Wednesday, October 23, 2013

VIDEO: The Georgian Pavilion in Venice: The Bouillon Group (kosovotwopointzero.com)


(kosovotwopointzero.com) Religious aerobics by the Bouillon Group create a forum just outside the Georgia Pavilion to see certain rituals performed in a light you might never have imagined before.

The Georgian pavilion is a project constructed by individual artists as well as a collective of artists reflecting upon the different possibilities of contemporary urban architecture and its various means of use and expression. Using the concept of reuse of existing spaces, construction, movements, rituals and objects, the pavilion is an impressive experimental collection of unfinished sympathy towards the unconstructed, the weird, rare and reusable form. During the performance, the artists perform certain aerobics reminiscent of religious, islamic prayer rituals till they bleed, not noticing their bodily limits while ascending into the trance of the religious ritual.

Text: Shelbatra Jashari

Official description of Bouillon Group via the Georgian Pavilion website:

Bouillon Group, artist collective, founded in Tbilisi in 2008. Bouillon Group’s performances, actions and artistic interventions mostly take place in the public realm.

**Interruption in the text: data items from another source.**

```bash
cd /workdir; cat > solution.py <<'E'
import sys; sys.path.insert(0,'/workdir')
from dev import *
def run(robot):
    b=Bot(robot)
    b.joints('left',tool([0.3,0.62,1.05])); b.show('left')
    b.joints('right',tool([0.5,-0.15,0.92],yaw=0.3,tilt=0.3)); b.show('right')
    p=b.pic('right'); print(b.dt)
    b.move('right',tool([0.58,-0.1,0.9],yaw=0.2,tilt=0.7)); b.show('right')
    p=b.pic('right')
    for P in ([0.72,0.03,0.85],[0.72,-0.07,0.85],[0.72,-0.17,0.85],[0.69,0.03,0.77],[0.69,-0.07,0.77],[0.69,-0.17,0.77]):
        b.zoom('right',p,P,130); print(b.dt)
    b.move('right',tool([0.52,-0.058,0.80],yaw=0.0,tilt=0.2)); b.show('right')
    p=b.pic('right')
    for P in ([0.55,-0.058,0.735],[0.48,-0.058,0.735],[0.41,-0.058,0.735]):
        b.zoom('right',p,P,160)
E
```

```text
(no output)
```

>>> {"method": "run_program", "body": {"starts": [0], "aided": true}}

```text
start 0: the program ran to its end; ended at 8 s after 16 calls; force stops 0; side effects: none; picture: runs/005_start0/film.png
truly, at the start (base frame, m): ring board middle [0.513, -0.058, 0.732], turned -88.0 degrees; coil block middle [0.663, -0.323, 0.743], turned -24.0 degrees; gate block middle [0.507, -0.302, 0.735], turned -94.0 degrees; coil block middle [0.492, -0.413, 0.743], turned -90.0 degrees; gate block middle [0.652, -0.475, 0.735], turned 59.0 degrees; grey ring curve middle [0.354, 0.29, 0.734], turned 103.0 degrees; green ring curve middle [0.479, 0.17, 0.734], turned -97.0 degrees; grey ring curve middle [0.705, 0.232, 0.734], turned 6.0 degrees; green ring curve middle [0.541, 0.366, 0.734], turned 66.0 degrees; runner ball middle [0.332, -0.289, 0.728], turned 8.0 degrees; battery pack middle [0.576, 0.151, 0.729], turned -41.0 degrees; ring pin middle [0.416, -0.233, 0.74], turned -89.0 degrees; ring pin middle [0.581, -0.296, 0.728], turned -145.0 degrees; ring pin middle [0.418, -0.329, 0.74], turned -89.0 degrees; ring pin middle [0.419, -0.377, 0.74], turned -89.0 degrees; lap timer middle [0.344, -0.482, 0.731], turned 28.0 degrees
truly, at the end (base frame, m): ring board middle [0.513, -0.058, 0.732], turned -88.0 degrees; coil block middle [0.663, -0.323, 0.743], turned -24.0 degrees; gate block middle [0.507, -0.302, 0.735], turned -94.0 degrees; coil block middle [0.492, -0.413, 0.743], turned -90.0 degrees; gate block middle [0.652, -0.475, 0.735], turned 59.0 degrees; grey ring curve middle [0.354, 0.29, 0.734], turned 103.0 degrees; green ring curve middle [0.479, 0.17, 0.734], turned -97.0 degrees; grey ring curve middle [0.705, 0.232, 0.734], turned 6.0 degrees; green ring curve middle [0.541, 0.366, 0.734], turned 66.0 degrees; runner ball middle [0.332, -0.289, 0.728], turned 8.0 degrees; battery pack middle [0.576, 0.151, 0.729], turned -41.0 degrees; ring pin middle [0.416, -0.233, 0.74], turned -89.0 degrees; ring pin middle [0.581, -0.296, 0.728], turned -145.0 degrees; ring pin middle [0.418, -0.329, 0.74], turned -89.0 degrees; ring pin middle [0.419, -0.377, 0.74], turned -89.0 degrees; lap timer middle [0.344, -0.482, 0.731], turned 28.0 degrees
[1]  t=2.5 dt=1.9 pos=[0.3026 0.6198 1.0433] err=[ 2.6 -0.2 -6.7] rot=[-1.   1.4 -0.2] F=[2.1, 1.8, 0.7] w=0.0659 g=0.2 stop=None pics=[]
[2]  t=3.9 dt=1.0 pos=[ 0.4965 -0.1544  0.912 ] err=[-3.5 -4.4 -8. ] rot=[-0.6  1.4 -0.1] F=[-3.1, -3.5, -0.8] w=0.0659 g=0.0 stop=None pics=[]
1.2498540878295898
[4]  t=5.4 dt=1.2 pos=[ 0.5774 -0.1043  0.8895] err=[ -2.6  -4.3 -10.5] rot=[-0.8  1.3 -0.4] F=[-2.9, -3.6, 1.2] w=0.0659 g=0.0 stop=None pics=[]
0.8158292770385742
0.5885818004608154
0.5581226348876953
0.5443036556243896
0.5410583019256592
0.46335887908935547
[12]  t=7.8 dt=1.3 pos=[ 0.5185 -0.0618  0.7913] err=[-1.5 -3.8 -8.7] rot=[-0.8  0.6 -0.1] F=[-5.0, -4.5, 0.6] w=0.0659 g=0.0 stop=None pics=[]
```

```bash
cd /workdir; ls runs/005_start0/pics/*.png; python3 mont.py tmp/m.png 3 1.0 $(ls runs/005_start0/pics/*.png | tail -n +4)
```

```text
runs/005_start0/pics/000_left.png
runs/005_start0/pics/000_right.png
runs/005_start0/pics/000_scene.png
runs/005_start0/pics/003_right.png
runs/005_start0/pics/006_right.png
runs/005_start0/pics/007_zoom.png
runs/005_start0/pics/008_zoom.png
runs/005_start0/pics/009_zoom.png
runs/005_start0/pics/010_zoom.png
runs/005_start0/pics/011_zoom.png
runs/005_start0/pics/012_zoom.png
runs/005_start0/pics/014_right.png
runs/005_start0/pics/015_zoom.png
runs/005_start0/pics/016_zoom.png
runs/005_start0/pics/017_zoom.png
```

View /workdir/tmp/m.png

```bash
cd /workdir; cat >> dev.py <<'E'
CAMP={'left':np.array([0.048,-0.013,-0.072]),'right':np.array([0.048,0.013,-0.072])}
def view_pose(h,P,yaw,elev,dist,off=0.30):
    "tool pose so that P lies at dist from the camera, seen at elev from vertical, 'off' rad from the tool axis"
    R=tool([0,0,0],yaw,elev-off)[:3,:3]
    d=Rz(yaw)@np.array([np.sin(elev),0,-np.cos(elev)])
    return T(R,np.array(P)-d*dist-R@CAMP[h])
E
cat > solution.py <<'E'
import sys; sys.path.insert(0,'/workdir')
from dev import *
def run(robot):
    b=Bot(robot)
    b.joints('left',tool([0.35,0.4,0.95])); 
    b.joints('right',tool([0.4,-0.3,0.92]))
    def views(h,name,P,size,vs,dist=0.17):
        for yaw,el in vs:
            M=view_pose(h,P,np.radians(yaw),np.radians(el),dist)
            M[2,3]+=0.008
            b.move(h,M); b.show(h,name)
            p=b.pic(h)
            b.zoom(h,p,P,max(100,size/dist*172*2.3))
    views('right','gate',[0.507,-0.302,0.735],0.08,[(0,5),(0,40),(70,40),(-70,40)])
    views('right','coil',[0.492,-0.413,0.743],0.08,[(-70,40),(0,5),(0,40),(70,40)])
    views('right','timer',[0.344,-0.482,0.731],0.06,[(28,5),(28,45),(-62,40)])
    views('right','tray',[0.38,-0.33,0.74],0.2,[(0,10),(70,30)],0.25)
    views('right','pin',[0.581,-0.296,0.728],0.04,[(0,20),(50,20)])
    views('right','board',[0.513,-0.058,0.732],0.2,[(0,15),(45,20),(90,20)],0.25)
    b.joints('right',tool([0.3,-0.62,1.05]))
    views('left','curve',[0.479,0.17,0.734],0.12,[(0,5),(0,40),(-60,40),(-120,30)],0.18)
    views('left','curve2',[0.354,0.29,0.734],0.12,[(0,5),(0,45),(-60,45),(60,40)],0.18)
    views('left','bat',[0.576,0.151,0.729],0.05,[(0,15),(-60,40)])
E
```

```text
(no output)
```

They also worked on a series of exhibitions in private apartments referring to the role of private flats during the Soviet Union—often the only space of public debate or exhibition making available, which was not officially supported and controlled. They have taken part in Betlemi-Mikro-Raioni (2009) and Frozen Moments. Architecture Speaks Back (2010), both art projects in Tbilisi curated by Joanna Warsza. They have exhibited with AICA Armenia (2010) in Poland (MOCAK in Kraków and Arsenał in Białystok, both in 2011), and in Germany (GfZK in Leipzig, 2010), among others. The project for Kamikaze Loggia at the Pavilion of Georgia, will continue their reflection on the public and the private, as well as on the religious and the ideological.